On the occasion of Eid al-Adha, it is perhaps an appropriate time for Lebanese politicians to look back to celebrations of the past, when Lebanon truly was the symbol of coexistence it still claims to be.
Until the mid-1970s, any religious holiday was a cause for celebration for all Lebanese. Eid al-Adha was marked by the stringing up of lights throughout Beirut, not just in Hamra as it is today. At Christmas, Muslim families too would put up Christmas trees in their living rooms, and the approach of each holiday was marked by a change in the atmosphere, of the smells and sights of the city.
There was no “East” or “West” Beirut, but there was a city which would be united in celebrating Eid al-Adha together, joint festivities being a manifestation of the spirit of the country at the time.
In the streets, people would wish each other a happy Christmas, or a joyous Eid, regardless of their faith. But now, people are more inclined to first check from which religious background someone else comes, before spreading good tidings.

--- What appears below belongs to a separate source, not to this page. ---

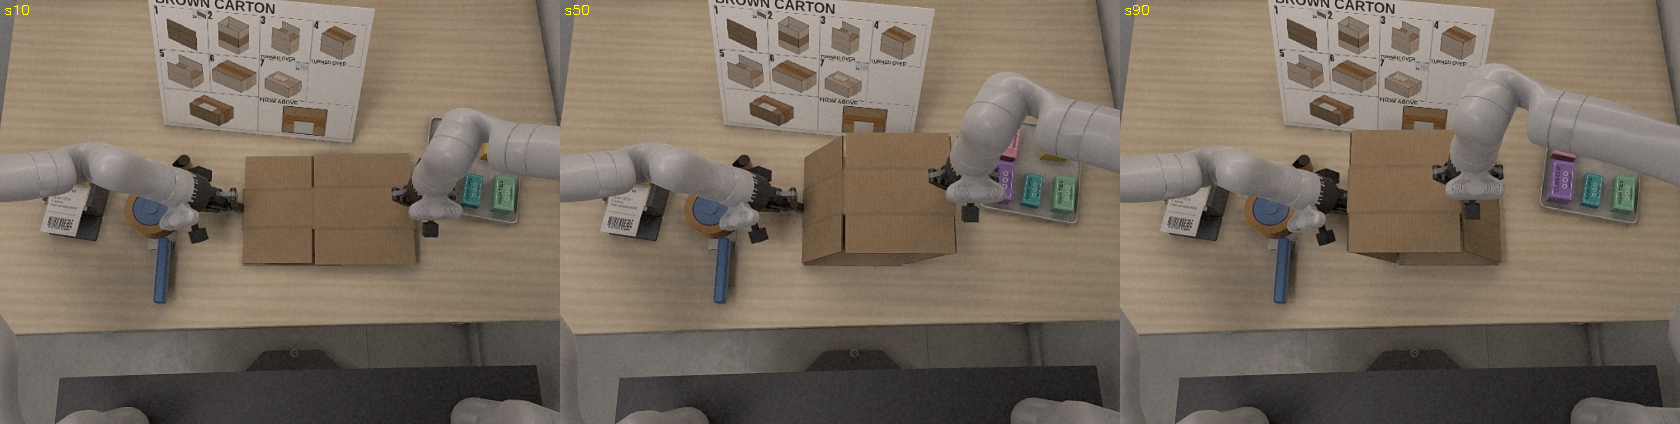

The virus of polarization seems to be spreading: Muslims and Christians are rarely united in their celebrations of religious events, let alone the various denominations of a single faith.
And regardless of the pervasive dangers of this insular trend of celebrating holidays, which is indicative of a much wider problem, no major political or religious leader has tried in earnest to bring back what once was – and politicians must be mentioned here, for this polarization has stemmed from political considerations.
While a discussion of what best constitutes a truly national government is undoubtedly important, maybe first the leaders of this country should rise to the occasion, looking back at the work and the messages of their forefathers – in many cases literally their fathers and relatives – to see how coexistence once was a reality. Politicians of every ilk must make a concerted effort to prove that this is not a mission impossible, and that this was once in fact the norm.
The spirit of yesteryear must be emulated if this country is to move past this cycle of fiery political rhetoric and sectarian clashes. The overwhelming majority of such problems would vanish, or at least be greatly reduced, were the Lebanese to once again interact on the best days, on the holidays, and on the worst days, the saddest days. That is what makes a nation.
The differences between people should be respected and applauded, for the diversity which they afford this country is what makes it special. They must not be manipulated by those with political agendas, to use against the population, to sow strife and create divisions where there once were none. Today’s leaders must look to their forefathers for inspiration. When Beirut was the Paris of the Middle East, the religious holidays of the country were celebrated by one and all.